2. Wax indignant. This is also known as the "how dare you?" gambit.

3. Characterize the charges as "rumors" or, better yet, "wild rumors." If, in spite of the news blackout, the public is still able to learn about the suspicious facts, it can only be through "rumors." (If they tend to believe the "rumors" it must be because they are simply "paranoid" or "hysterical.")

4. Knock down straw men. Deal only with the weakest aspect of the weakest charges. Even better, create your own straw men. Make up wild rumors and give them lead play when you appear to debunk all the charges, real and fanciful alike.

5. Call the skeptics names like "conspiracy theorist," "nut," "ranter," "kook," "crackpot," and of course, "rumor monger." Be sure, too, to use heavily loaded verbs and adjectives when characterizing their charges and defending the "more reasonable" government, religion, or corporation and its defenders. You must then carefully avoid fair and open debate with any of the people you have thus maligned. For insurance, set up your own "skeptics" to shoot down.

6. Impugn motives. Attempt to marginalize the critics by suggesting strongly that they are not really interested in the truth but are simply pursuing a partisan political agenda or are out to make money (compared to over-compensated adherents to the government, religion, or corporation line who, presumably, are not).

7. Invoke authority.
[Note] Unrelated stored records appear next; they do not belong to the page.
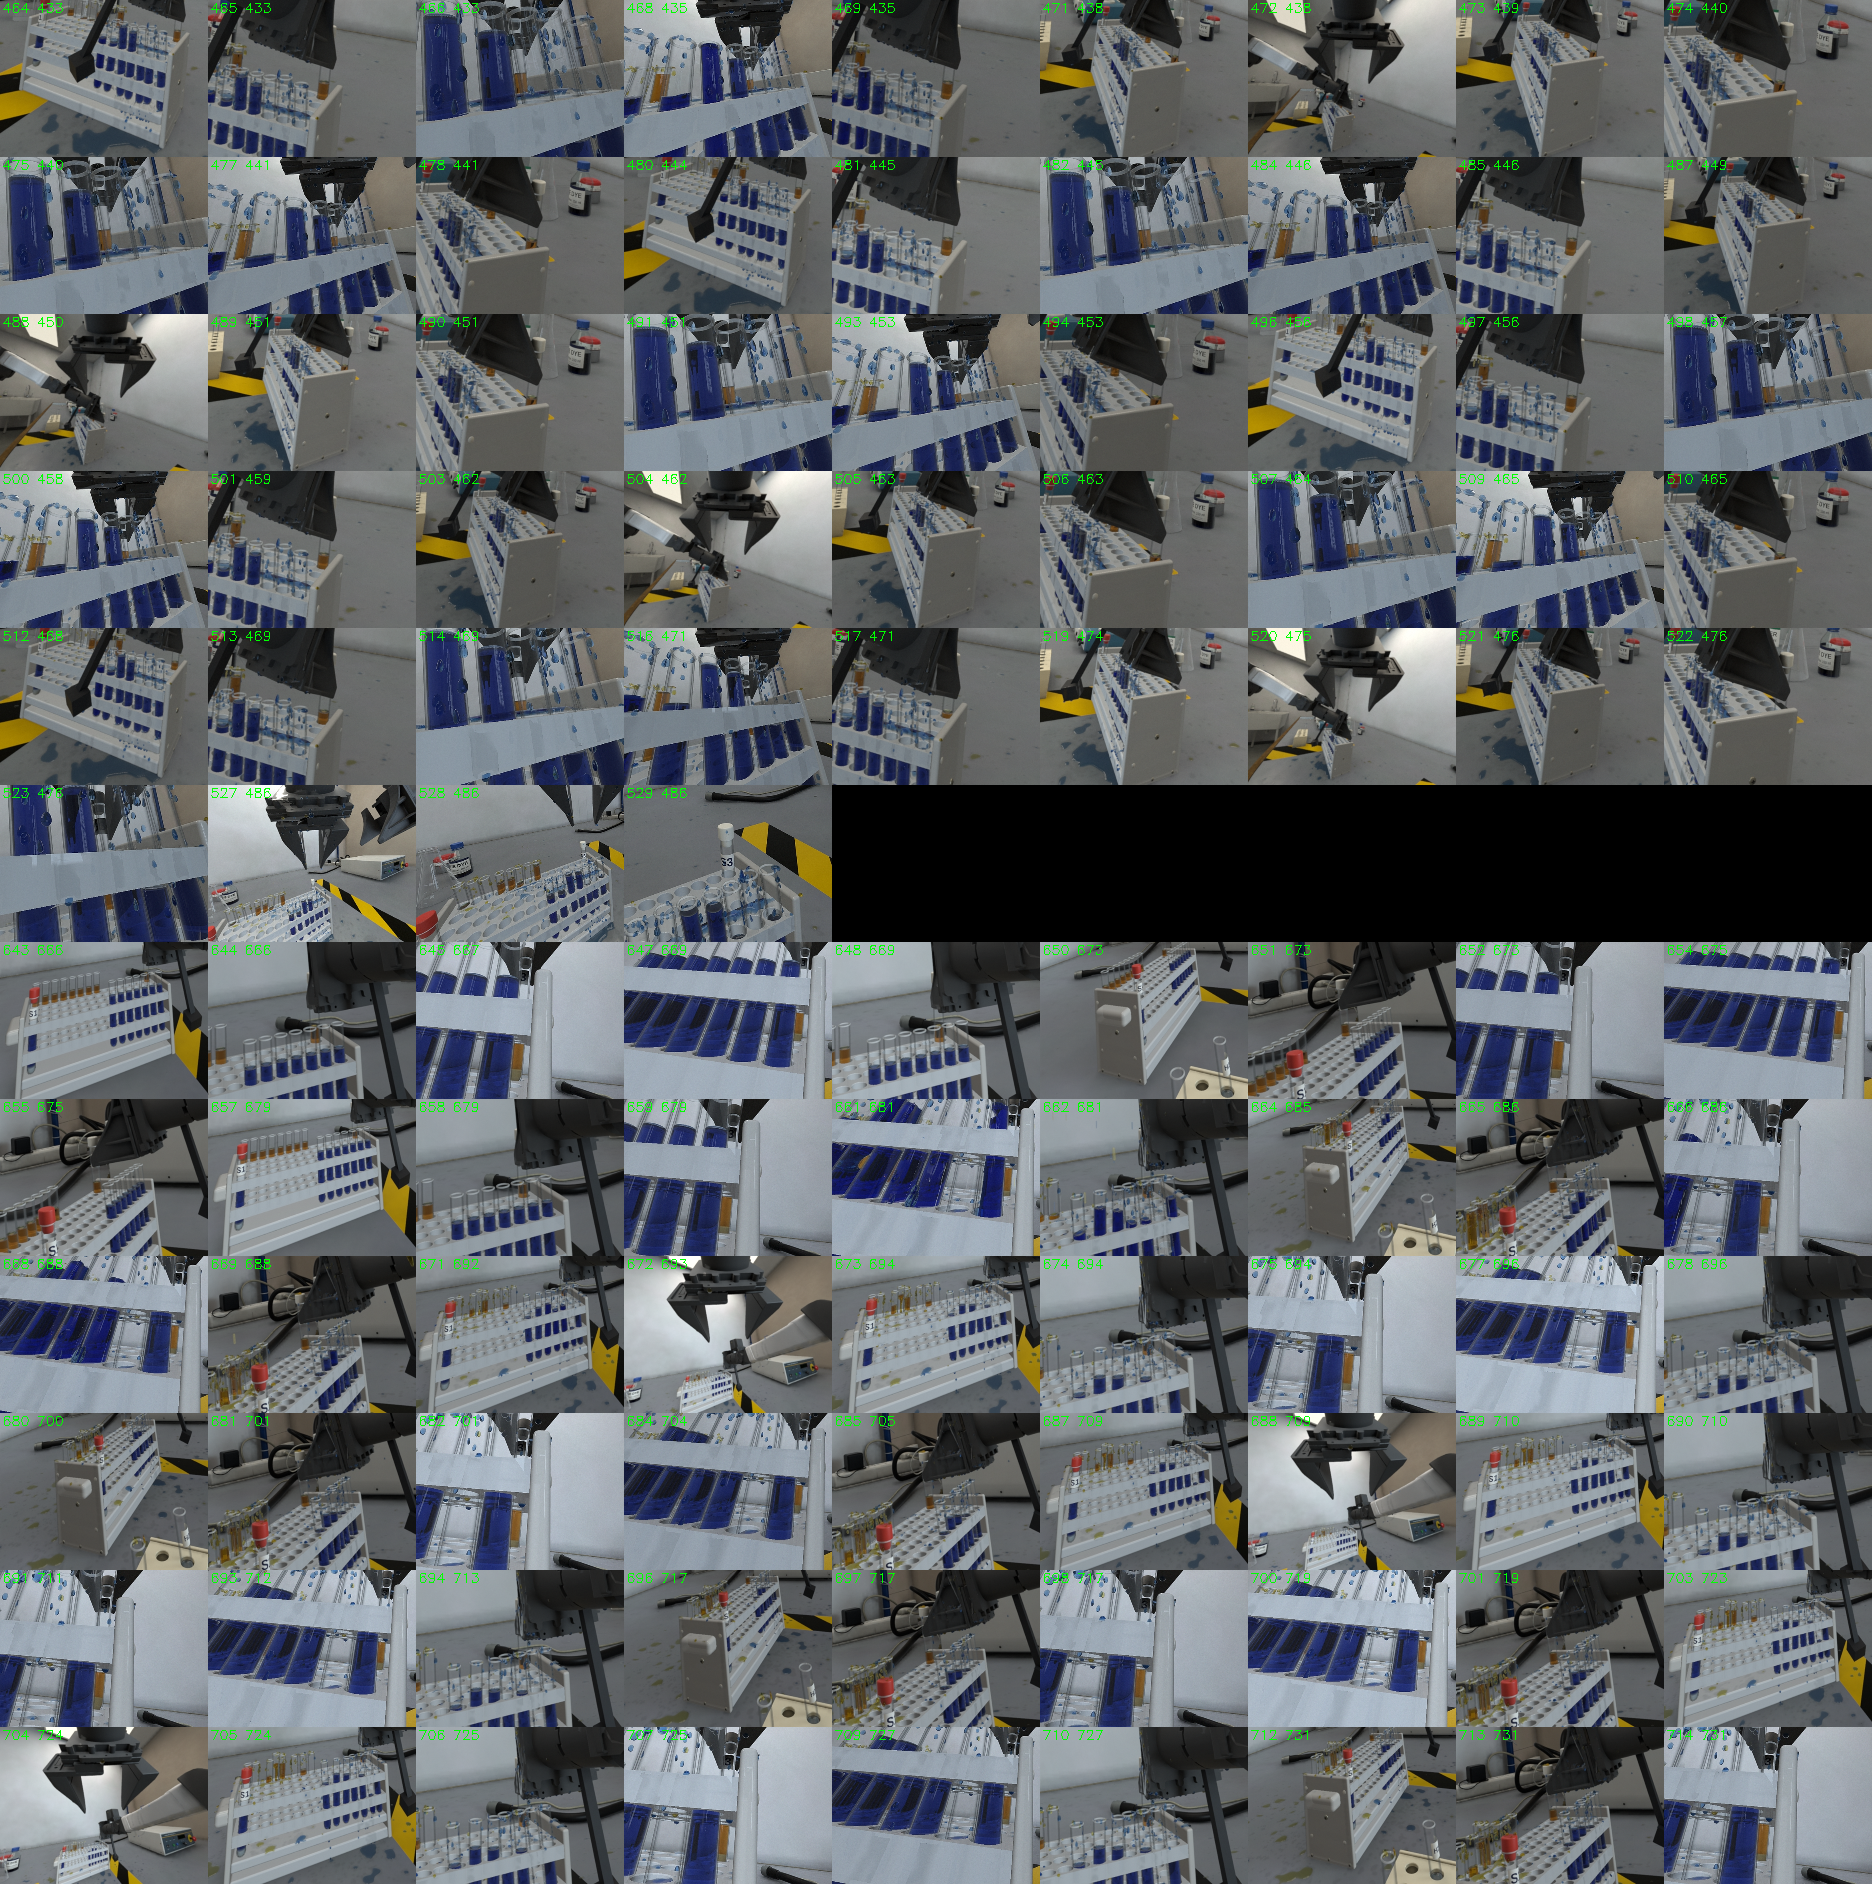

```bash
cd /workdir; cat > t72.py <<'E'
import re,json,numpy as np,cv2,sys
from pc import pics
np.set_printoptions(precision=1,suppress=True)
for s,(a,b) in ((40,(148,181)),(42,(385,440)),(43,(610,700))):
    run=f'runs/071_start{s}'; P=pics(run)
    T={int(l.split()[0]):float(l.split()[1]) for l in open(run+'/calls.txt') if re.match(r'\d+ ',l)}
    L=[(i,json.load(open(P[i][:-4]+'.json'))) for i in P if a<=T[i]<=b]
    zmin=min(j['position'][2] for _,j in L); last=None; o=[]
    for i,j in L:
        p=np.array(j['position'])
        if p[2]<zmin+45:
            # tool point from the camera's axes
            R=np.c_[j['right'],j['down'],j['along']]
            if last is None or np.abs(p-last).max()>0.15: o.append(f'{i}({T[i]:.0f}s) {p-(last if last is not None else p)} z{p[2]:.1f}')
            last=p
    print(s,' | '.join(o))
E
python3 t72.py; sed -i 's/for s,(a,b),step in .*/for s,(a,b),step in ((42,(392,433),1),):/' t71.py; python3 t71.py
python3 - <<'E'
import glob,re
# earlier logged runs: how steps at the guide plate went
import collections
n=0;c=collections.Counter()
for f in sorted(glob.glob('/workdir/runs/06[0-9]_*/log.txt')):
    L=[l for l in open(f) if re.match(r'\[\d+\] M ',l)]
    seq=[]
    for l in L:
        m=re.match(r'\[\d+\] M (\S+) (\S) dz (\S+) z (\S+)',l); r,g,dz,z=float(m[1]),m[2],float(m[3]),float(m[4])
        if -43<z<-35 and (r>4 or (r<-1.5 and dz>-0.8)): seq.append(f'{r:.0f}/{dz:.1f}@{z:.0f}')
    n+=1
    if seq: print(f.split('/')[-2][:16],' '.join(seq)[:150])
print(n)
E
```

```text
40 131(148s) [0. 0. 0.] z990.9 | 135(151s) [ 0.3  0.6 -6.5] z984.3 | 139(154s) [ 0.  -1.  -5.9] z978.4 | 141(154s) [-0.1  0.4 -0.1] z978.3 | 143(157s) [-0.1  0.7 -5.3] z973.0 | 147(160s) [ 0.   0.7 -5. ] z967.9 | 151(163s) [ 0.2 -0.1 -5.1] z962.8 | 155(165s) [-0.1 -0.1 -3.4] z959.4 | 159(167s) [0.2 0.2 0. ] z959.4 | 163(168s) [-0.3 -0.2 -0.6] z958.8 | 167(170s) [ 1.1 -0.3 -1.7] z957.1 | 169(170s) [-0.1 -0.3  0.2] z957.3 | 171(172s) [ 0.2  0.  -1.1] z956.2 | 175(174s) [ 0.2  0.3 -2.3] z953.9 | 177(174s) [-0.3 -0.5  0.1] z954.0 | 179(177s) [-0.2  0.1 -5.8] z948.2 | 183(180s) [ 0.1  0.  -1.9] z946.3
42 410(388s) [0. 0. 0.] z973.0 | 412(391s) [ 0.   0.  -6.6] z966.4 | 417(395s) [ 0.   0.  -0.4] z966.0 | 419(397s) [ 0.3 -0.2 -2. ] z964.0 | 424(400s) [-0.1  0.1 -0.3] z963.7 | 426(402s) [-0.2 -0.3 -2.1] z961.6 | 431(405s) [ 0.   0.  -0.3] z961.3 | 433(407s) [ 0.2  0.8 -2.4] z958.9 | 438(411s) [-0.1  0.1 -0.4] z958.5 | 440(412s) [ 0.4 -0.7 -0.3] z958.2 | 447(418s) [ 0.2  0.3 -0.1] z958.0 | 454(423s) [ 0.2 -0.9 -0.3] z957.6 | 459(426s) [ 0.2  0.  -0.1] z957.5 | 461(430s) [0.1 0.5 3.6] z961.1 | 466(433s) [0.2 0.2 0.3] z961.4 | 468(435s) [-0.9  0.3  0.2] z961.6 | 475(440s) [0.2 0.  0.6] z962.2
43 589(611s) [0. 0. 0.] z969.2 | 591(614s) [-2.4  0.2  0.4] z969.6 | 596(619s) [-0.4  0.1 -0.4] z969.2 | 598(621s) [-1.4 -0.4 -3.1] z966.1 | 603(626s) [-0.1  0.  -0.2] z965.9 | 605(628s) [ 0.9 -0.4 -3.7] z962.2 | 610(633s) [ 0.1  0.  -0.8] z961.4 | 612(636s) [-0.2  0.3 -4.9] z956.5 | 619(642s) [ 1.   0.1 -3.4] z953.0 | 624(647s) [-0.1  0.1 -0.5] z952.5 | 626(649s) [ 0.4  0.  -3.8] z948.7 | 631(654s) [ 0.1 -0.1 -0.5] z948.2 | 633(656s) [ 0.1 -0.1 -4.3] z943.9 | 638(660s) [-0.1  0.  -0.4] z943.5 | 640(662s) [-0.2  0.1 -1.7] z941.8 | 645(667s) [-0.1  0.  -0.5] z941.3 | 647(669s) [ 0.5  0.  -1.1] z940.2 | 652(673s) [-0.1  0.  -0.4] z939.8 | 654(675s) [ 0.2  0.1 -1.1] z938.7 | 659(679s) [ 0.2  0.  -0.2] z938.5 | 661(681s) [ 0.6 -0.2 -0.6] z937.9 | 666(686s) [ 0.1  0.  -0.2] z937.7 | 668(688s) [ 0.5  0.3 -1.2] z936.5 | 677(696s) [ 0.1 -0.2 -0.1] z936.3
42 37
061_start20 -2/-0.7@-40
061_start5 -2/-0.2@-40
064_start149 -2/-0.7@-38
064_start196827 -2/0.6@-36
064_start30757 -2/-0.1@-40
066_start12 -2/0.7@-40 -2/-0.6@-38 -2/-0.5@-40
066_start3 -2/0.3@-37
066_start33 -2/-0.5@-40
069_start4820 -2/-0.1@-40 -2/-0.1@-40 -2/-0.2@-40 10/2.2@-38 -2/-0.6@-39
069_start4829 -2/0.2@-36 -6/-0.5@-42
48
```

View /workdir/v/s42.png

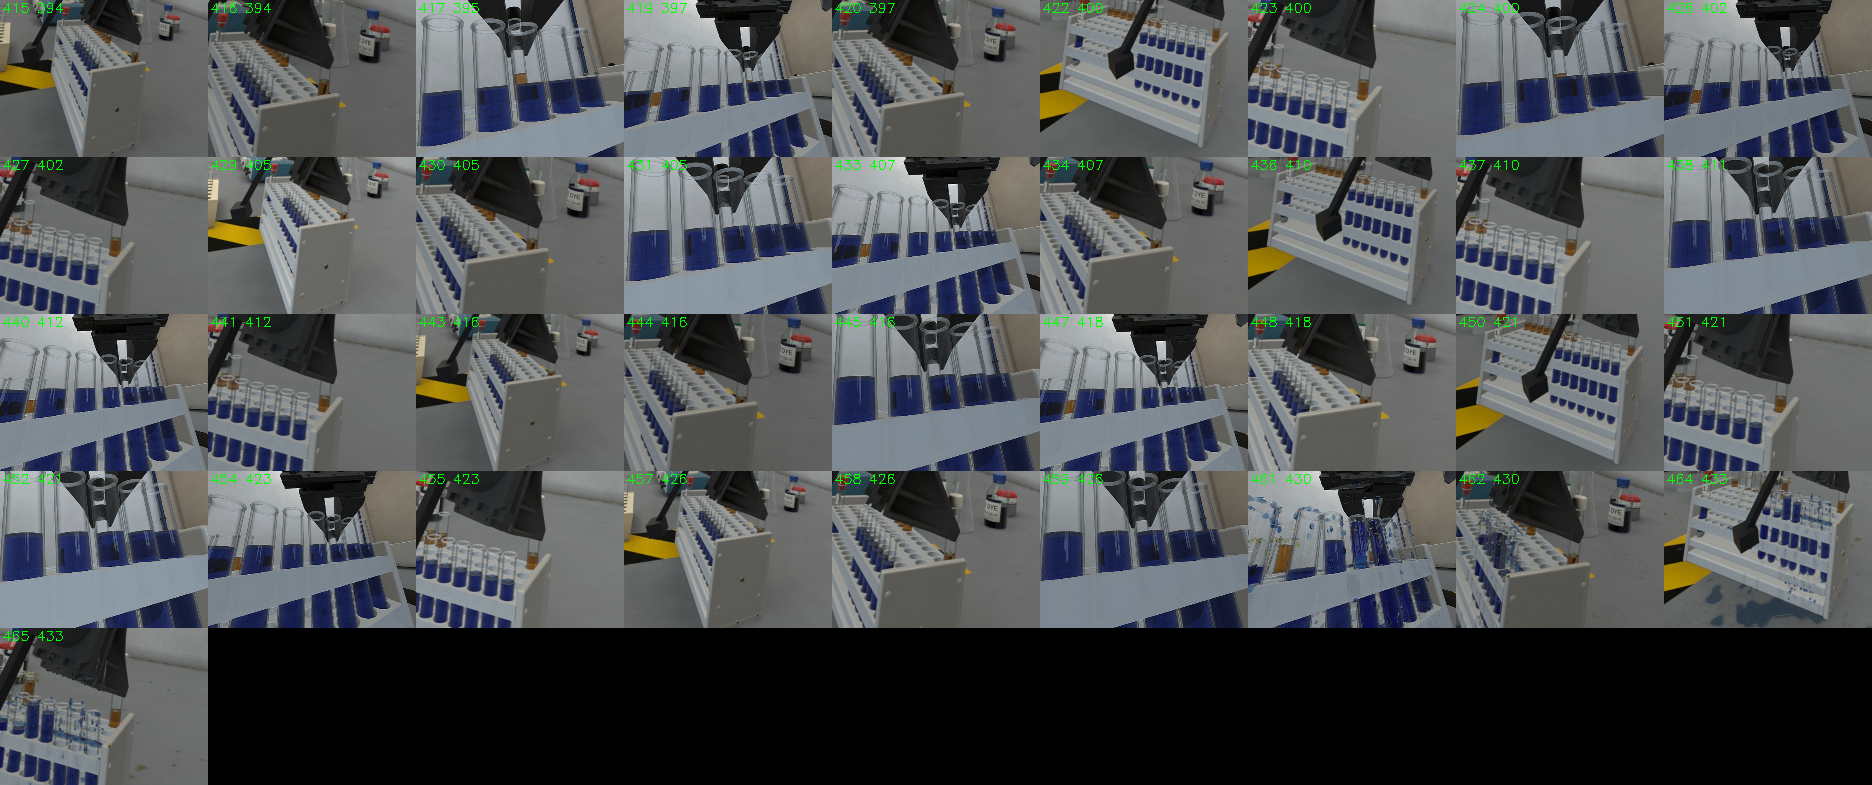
Here the controlled press and the sham opposition can be very useful.

8. Dismiss the charges as "old news."

9. Come half-clean. This is also known as "confession and avoidance" or "taking the limited hangout route." This way, you create the impression of candor and honesty while you admit only to relatively harmless, less-than-criminal "mistakes." This stratagem often requires the embrace of a fall-back position quite different from the one originally taken. With effective damage control, the fall-back position need only be peddled by stooge skeptics to carefully limited markets.

10. Characterize the crimes as impossibly complex and the truth as ultimately unknowable.

11. Reason backward, using the deductive method with a vengeance. With thoroughly rigorous deduction, troublesome evidence is irrelevant. For example: We have a completely free press. If they know of evidence that the Bureau of Alcohol, Tobacco, and Firearms (BATF) had prior knowledge of the Oklahoma City bombing they would have reported it. They haven't reported it, so there was no prior knowledge by the BATF. Another variation on this theme involves the likelihood of a conspiracy leaker and a press that would report the leak.

12. Require the skeptics to solve the crime completely. For example: If Vince Foster was murdered, who did it and why?

13. Change the subject. This technique includes creating and/or publicizing distractions.

14. Scantly report incriminating facts, and then make nothing of them. This is sometimes referred to as "bump and run" reporting.

15. Baldly and brazenly lie. A favorite way of doing this is to attribute the "facts" furnished the public to a plausible-sounding, but anonymous, source.

16. Expanding further on numbers 4 and 5, have your own stooges "expose" scandals and champion popular causes. Their job is to pre-empt real opponents and to play 99-yard football. A variation is to pay rich people for the job who will pretend to spend their own money.

17. Flood the Internet with agents. This is the answer to the question, "What could possibly motivate a person to spend hour upon hour on Internet news groups defending the government, religion, or corporation and/or the press and harassing genuine critics?" Don't the authorities have defenders enough in all the newspapers, magazines, radio, and television? One would think refusing to print critical letters and screening out serious callers or dumping them from radio talk shows would be control enough, but, obviously, it is not.

(Techniques for Truth Suppression for QuContent-Copyright 1996-2008 by C. A. Valentine.)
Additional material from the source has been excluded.